Вспоминает гвардии полковник Трошин В.С.
…Пока сидели в Налибоках, все в отряде тренировались постоянно, как, собственно говоря, еще товарищем Куропаткиным было заведено. Считай, каждую минуту учились! Нет, отдых – это дело святое, но те, кто после боевых заданий не отдыхал, можно сказать, постоянно занимались. Помню, повел я бойцов на речку за водой. Тогда еще в должность командира отряда я не вступил, так что по хозяйству бегал наравне со всеми. А что вы хотели? Во вражеском тылу и ездовой должен быть минером, а минер – кашеваром… Ну да ладно, продолжу…

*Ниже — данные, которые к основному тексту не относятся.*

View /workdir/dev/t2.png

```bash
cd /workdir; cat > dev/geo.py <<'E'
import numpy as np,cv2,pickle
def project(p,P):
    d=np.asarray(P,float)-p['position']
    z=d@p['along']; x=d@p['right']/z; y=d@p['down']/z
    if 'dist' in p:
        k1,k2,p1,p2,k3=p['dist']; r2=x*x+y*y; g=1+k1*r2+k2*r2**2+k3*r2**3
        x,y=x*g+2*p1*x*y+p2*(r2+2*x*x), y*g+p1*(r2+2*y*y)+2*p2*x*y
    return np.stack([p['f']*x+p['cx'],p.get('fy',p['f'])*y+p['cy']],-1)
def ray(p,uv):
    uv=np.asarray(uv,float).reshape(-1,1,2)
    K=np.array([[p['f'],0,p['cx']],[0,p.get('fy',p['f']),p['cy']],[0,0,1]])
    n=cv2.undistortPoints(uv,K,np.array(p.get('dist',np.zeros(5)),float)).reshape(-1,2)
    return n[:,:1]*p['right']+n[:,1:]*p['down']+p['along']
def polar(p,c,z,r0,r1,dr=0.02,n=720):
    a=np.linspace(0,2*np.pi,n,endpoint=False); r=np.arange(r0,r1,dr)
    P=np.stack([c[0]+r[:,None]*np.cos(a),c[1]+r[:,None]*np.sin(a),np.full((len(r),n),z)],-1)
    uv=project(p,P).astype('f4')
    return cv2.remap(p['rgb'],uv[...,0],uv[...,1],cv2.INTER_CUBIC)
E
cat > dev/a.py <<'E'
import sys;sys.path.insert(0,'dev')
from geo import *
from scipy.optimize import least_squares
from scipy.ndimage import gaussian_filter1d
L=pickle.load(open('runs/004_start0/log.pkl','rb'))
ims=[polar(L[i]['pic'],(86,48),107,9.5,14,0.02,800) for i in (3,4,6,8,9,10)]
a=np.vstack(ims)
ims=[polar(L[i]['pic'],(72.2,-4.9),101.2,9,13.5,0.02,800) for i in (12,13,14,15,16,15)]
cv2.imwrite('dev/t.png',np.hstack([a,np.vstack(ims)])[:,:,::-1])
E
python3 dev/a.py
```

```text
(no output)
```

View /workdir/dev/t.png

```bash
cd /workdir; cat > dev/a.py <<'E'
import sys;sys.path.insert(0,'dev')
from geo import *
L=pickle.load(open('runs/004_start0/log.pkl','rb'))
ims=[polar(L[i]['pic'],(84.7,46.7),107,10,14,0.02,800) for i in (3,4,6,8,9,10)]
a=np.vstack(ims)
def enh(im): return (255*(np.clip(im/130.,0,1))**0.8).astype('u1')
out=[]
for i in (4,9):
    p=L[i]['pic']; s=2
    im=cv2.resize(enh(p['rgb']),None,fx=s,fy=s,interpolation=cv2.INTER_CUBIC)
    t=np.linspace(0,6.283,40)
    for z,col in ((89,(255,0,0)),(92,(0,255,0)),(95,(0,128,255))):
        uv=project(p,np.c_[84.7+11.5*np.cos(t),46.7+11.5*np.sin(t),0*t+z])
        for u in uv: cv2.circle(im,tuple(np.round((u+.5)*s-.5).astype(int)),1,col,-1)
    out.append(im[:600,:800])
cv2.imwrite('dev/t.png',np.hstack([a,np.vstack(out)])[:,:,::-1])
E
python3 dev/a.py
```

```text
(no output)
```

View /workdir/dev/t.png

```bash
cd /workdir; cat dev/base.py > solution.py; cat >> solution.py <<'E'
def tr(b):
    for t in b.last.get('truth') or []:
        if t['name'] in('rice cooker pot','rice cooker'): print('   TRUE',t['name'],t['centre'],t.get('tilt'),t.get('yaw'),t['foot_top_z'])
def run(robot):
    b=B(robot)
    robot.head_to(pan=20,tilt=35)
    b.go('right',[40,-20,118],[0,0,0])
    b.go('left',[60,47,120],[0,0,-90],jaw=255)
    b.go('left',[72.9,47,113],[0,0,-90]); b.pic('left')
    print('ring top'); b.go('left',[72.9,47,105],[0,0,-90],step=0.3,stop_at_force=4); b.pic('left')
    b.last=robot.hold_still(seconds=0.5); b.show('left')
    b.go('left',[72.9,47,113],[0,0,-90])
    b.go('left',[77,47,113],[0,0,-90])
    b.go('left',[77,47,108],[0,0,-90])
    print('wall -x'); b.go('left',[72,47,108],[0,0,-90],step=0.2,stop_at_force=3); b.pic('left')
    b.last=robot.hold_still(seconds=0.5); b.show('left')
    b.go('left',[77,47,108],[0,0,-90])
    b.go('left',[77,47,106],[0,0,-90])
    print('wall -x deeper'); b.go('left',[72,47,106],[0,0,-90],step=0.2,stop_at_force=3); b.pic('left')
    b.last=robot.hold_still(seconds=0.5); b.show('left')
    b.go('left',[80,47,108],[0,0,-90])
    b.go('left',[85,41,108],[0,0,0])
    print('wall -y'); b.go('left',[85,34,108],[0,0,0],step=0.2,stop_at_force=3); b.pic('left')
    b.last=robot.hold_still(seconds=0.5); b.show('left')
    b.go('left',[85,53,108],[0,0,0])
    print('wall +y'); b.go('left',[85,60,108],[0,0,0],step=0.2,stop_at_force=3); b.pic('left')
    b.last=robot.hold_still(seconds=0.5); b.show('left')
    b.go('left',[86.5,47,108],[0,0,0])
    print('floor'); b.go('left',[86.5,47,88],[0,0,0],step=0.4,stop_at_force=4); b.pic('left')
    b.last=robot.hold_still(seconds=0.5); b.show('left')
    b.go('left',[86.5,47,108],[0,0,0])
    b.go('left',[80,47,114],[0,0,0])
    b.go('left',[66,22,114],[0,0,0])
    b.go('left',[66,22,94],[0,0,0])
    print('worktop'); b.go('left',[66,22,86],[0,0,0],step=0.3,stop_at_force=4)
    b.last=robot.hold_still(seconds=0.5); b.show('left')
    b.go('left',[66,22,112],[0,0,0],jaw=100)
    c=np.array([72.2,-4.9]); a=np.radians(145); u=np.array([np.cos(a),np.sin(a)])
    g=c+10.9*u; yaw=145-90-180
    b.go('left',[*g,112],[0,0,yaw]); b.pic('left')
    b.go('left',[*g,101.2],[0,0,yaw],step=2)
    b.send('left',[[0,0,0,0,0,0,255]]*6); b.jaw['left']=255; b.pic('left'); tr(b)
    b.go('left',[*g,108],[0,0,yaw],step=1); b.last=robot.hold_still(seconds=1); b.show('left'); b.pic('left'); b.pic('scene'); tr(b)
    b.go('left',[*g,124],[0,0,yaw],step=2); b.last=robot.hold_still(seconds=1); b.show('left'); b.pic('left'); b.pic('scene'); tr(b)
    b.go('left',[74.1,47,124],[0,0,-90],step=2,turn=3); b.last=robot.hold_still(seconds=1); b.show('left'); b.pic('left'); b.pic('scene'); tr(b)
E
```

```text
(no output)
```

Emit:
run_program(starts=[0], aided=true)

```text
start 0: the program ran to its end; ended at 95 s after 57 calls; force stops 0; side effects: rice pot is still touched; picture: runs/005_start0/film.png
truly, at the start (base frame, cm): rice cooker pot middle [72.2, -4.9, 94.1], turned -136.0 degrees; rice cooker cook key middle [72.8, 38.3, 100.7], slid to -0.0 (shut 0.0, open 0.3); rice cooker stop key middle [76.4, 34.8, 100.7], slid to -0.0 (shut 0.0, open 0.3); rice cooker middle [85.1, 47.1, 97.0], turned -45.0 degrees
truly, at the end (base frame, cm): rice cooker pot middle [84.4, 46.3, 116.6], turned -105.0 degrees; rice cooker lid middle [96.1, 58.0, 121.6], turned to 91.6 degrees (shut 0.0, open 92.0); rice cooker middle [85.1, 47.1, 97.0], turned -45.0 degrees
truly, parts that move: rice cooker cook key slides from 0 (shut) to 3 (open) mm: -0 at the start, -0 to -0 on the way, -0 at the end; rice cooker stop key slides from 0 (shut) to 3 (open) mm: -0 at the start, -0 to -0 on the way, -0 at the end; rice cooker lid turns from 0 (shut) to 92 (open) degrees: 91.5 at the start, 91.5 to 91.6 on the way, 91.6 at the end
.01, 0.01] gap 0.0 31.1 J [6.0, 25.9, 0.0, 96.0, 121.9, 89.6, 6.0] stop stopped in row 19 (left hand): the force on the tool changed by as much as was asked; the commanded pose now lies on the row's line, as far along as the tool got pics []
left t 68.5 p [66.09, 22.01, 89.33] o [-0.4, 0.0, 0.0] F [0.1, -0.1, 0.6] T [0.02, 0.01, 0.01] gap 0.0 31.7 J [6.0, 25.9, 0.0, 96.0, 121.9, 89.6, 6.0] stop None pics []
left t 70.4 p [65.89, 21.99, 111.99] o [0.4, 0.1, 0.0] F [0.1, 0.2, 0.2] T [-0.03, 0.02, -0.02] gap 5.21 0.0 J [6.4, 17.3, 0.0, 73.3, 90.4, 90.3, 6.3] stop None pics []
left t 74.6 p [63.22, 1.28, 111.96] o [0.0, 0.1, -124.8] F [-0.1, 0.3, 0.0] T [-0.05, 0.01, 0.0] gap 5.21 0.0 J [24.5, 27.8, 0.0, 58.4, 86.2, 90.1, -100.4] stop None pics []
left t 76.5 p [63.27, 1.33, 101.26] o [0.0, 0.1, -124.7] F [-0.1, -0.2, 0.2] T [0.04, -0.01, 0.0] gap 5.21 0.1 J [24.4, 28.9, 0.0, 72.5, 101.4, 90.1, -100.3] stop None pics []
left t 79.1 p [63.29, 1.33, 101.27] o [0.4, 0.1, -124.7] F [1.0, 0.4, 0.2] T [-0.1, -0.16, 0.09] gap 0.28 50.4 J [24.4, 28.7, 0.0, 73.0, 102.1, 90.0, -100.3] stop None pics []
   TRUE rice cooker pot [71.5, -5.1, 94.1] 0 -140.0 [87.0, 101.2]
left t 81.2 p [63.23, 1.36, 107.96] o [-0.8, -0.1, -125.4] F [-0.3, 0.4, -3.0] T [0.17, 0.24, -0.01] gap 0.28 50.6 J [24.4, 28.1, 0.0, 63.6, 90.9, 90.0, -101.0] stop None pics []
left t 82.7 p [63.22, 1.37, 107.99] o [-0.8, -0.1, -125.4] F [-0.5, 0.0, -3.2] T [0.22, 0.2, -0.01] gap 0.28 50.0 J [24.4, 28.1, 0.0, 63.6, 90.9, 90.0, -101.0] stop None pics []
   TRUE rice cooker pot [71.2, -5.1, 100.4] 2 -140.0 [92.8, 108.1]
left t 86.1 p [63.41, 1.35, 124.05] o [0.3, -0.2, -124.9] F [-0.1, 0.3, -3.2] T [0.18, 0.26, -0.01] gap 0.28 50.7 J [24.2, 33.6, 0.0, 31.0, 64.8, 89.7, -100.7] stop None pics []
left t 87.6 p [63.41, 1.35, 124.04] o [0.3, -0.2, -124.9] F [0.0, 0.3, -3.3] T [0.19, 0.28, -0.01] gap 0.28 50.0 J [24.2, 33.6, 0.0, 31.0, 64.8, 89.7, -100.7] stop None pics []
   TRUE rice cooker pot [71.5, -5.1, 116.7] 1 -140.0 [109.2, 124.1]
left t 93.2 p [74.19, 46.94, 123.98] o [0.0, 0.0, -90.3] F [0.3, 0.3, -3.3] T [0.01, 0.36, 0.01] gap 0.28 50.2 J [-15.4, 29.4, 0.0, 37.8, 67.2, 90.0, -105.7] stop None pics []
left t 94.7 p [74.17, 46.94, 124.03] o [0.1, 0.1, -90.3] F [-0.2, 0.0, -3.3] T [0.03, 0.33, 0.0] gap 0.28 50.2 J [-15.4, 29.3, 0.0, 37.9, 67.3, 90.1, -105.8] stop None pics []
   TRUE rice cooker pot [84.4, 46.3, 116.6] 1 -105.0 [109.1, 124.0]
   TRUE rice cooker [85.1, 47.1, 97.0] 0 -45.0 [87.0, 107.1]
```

Речка в овраге протекала скорее даже в долине такой своеобразной – от склона до склона метров полтораста, как помню. А берега глинистые, топкие, так что мостки мы соорудили, чтобы воду, значит, набирать сподручнее было. Пошли мы вдесятером – баню собирались устроить, так что воды, соответственно, много надо. Места там глухие и малообжитые, но вдоль реки дорожка заметная – местные, видать, по ней частенько ездили. Вышли мы с бойцами по дороге из чащи и к реке спускаемся. Берега ивняком густо заросли, да по склонам подлесок густой, так что мы ворон не ловим, по сторонам поглядываем. Только до реки дотопали и к мосткам повернули, как прямо перед нами в кустах тень мелькнула, и в меня шишка прилетела. Ну, ребята за стволы и смотрят, кто это там шалить вздумал. И тут, представляете, мне еще одна шишка прямо в затылок прилетает! Сзади… И как кто-то гаркнет: «Равняйсь! Смирна! Оружие к осмотру!» Бойцы команду выполнили, а я на голос повернулся. Смотрю, из кустов Антон выходит. При «полном параде» – в накидке сетчатой, с автоматом…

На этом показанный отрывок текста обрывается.